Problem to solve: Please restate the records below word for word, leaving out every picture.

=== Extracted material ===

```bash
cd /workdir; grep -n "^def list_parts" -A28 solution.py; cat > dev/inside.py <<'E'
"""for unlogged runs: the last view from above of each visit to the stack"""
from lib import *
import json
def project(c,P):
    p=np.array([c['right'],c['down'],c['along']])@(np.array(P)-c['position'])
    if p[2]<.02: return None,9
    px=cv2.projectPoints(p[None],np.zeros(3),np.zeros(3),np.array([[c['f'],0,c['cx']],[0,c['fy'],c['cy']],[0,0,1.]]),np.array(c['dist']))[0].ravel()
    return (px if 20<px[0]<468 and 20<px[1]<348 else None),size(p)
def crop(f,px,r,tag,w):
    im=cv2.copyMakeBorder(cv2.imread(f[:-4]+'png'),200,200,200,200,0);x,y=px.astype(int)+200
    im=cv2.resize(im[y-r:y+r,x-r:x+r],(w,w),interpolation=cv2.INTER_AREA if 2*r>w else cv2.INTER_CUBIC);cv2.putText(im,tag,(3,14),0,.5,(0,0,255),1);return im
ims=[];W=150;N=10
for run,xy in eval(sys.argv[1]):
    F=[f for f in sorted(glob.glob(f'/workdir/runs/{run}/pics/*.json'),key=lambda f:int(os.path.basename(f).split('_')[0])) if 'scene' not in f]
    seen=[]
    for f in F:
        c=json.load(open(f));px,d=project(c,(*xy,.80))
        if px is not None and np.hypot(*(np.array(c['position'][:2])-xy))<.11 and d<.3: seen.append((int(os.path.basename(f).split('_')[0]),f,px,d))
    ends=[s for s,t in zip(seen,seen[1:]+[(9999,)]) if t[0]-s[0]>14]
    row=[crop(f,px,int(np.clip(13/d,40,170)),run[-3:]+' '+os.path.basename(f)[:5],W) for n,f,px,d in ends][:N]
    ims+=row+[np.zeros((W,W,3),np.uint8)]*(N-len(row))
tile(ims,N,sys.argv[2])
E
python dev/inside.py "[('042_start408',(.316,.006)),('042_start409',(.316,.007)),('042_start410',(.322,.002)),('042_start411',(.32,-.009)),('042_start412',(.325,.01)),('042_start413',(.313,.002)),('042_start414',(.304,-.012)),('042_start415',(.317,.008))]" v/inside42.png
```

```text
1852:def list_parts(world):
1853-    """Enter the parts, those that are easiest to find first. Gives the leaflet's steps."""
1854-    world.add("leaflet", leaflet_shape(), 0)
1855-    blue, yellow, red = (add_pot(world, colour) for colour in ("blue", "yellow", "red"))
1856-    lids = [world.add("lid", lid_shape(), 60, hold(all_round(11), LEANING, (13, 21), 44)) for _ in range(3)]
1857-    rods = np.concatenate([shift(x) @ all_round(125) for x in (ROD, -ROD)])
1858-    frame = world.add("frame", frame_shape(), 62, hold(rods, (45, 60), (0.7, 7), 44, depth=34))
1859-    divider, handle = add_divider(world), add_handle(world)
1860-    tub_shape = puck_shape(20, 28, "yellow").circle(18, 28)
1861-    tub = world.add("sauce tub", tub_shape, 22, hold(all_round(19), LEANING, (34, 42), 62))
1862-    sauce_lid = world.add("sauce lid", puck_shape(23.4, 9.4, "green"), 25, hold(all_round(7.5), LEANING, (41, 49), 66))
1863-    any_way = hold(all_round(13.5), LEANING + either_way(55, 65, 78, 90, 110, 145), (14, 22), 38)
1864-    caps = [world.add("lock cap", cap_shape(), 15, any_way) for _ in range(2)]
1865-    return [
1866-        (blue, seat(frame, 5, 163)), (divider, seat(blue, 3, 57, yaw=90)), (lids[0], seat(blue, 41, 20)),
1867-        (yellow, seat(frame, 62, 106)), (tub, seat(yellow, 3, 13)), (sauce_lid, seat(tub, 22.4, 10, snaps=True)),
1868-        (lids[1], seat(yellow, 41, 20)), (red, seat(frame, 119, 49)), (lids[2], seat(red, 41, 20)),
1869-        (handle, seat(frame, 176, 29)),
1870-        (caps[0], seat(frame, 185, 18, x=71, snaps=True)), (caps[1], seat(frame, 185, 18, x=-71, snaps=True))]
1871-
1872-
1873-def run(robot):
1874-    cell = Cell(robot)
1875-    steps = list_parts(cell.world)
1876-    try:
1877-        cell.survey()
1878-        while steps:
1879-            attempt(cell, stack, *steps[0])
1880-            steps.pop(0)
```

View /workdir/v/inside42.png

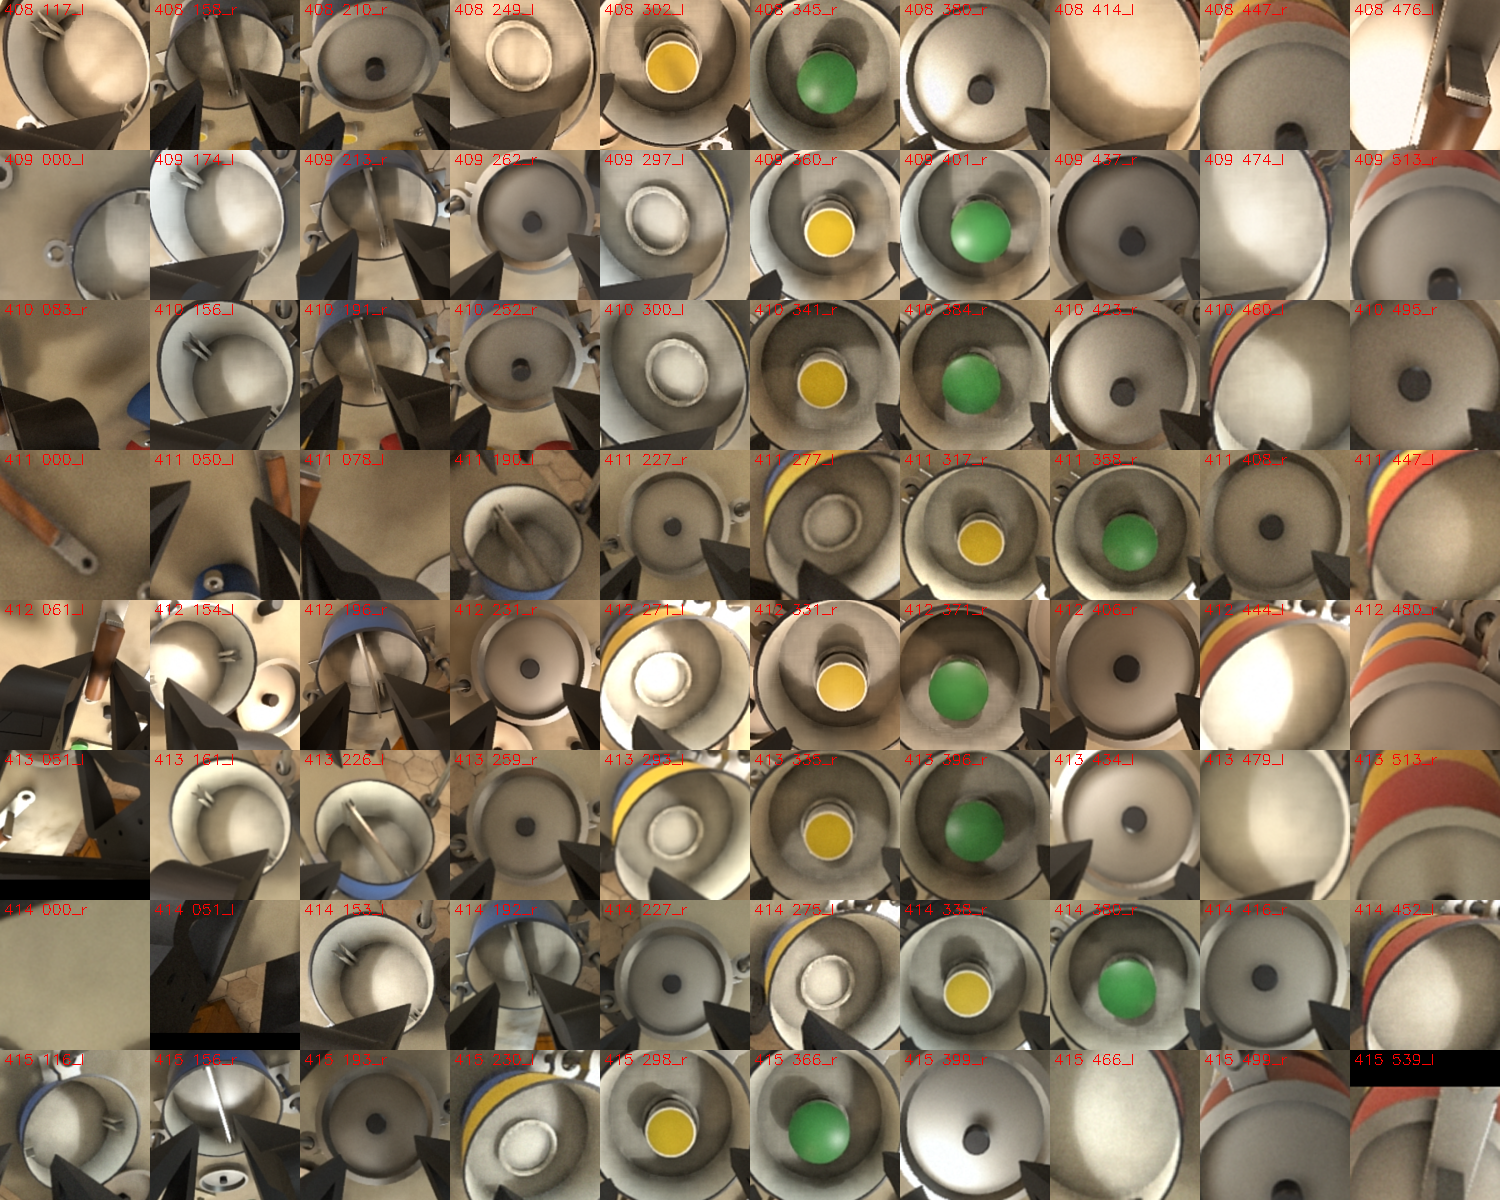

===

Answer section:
```bash
cd /workdir; grep -n "^def list_parts" -A28 solution.py; cat > dev/inside.py <<'E'
"""for unlogged runs: the last view from above of each visit to the stack"""
from lib import *
import json
def project(c,P):
    p=np.array([c['right'],c['down'],c['along']])@(np.array(P)-c['position'])
    if p[2]<.02: return None,9
    px=cv2.projectPoints(p[None],np.zeros(3),np.zeros(3),np.array([[c['f'],0,c['cx']],[0,c['fy'],c['cy']],[0,0,1.]]),np.array(c['dist']))[0].ravel()
    return (px if 20<px[0]<468 and 20<px[1]<348 else None),size(p)
def crop(f,px,r,tag,w):
    im=cv2.copyMakeBorder(cv2.imread(f[:-4]+'png'),200,200,200,200,0);x,y=px.astype(int)+200
    im=cv2.resize(im[y-r:y+r,x-r:x+r],(w,w),interpolation=cv2.INTER_AREA if 2*r>w else cv2.INTER_CUBIC);cv2.putText(im,tag,(3,14),0,.5,(0,0,255),1);return im
ims=[];W=150;N=10
for run,xy in eval(sys.argv[1]):
    F=[f for f in sorted(glob.glob(f'/workdir/runs/{run}/pics/*.json'),key=lambda f:int(os.path.basename(f).split('_')[0])) if 'scene' not in f]
    seen=[]
    for f in F:
        c=json.load(open(f));px,d=project(c,(*xy,.80))
        if px is not None and np.hypot(*(np.array(c['position'][:2])-xy))<.11 and d<.3: seen.append((int(os.path.basename(f).split('_')[0]),f,px,d))
    ends=[s for s,t in zip(seen,seen[1:]+[(9999,)]) if t[0]-s[0]>14]
    row=[crop(f,px,int(np.clip(13/d,40,170)),run[-3:]+' '+os.path.basename(f)[:5],W) for n,f,px,d in ends][:N]
    ims+=row+[np.zeros((W,W,3),np.uint8)]*(N-len(row))
tile(ims,N,sys.argv[2])
E
python dev/inside.py "[('042_start408',(.316,.006)),('042_start409',(.316,.007)),('042_start410',(.322,.002)),('042_start411',(.32,-.009)),('042_start412',(.325,.01)),('042_start413',(.313,.002)),('042_start414',(.304,-.012)),('042_start415',(.317,.008))]" v/inside42.png
```

```text
1852:def list_parts(world):
1853-    """Enter the parts, those that are easiest to find first. Gives the leaflet's steps."""
1854-    world.add("leaflet", leaflet_shape(), 0)
1855-    blue, yellow, red = (add_pot(world, colour) for colour in ("blue", "yellow", "red"))
1856-    lids = [world.add("lid", lid_shape(), 60, hold(all_round(11), LEANING, (13, 21), 44)) for _ in range(3)]
1857-    rods = np.concatenate([shift(x) @ all_round(125) for x in (ROD, -ROD)])
1858-    frame = world.add("frame", frame_shape(), 62, hold(rods, (45, 60), (0.7, 7), 44, depth=34))
1859-    divider, handle = add_divider(world), add_handle(world)
1860-    tub_shape = puck_shape(20, 28, "yellow").circle(18, 28)
1861-    tub = world.add("sauce tub", tub_shape, 22, hold(all_round(19), LEANING, (34, 42), 62))
1862-    sauce_lid = world.add("sauce lid", puck_shape(23.4, 9.4, "green"), 25, hold(all_round(7.5), LEANING, (41, 49), 66))
1863-    any_way = hold(all_round(13.5), LEANING + either_way(55, 65, 78, 90, 110, 145), (14, 22), 38)
1864-    caps = [world.add("lock cap", cap_shape(), 15, any_way) for _ in range(2)]
1865-    return [
1866-        (blue, seat(frame, 5, 163)), (divider, seat(blue, 3, 57, yaw=90)), (lids[0], seat(blue, 41, 20)),
1867-        (yellow, seat(frame, 62, 106)), (tub, seat(yellow, 3, 13)), (sauce_lid, seat(tub, 22.4, 10, snaps=True)),
1868-        (lids[1], seat(yellow, 41, 20)), (red, seat(frame, 119, 49)), (lids[2], seat(red, 41, 20)),
1869-        (handle, seat(frame, 176, 29)),
1870-        (caps[0], seat(frame, 185, 18, x=71, snaps=True)), (caps[1], seat(frame, 185, 18, x=-71, snaps=True))]
1871-
1872-
1873-def run(robot):
1874-    cell = Cell(robot)
1875-    steps = list_parts(cell.world)
1876-    try:
1877-        cell.survey()
1878-        while steps:
1879-            attempt(cell, stack, *steps[0])
1880-            steps.pop(0)
```

View /workdir/v/inside42.png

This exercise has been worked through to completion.